ミャシクが手で制し、自らのライターで火をつける。

 

「ところで…。我が支部に保管していたソフトを盗み出した犯人は、まだ見つかっていないのか?」

 

「いえ。それがまだ…」

 

女の返答に眉を顰めたミャシクは、吸い始めたばかりのタバコの先端を灰皿に押し付け…

女を睨みつける。

 

「いいか、寄生種の目的はソフトの収集だ。

何に使うのかは分からんが…ソフトがこの支部にあると思われている限り、我等には常に危険が付きまとう。

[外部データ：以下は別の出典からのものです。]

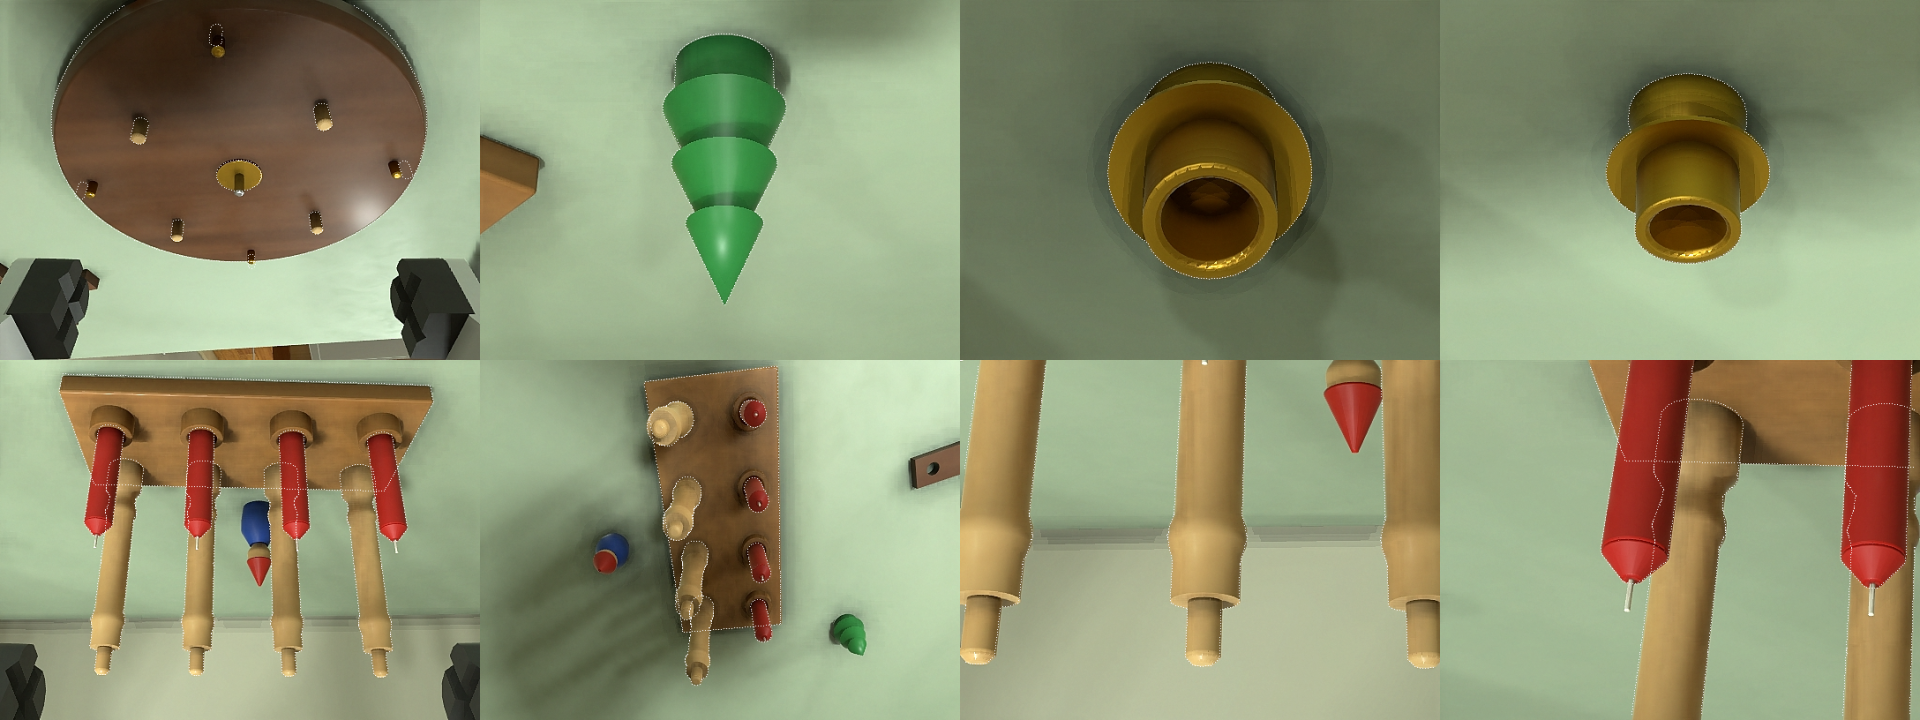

しかもそれが行方不明になったとわかれば、一体どんな事を仕出かすか分からんぞ。。

早急に捜索に向かえ」

 

「か…かしこまりましたっ」

 

若干上方に目線を向けて敬礼し、女性は慌てて部屋を出て行った。

ミャシクは、ゆっくりと机で頬杖をつき…目を細める。

 

「ソフトを持ち出せる者…

ソフトの《宿主》…

まさか…あの女が、生きて…」

 

ミャシクはゆっくり目を閉じ、考え込む ーー

 

それぞれの思惑がこの支部内で複雑に絡み合い、渦巻いていく。

そして…事態は風雲急を告げてゆくのであった。。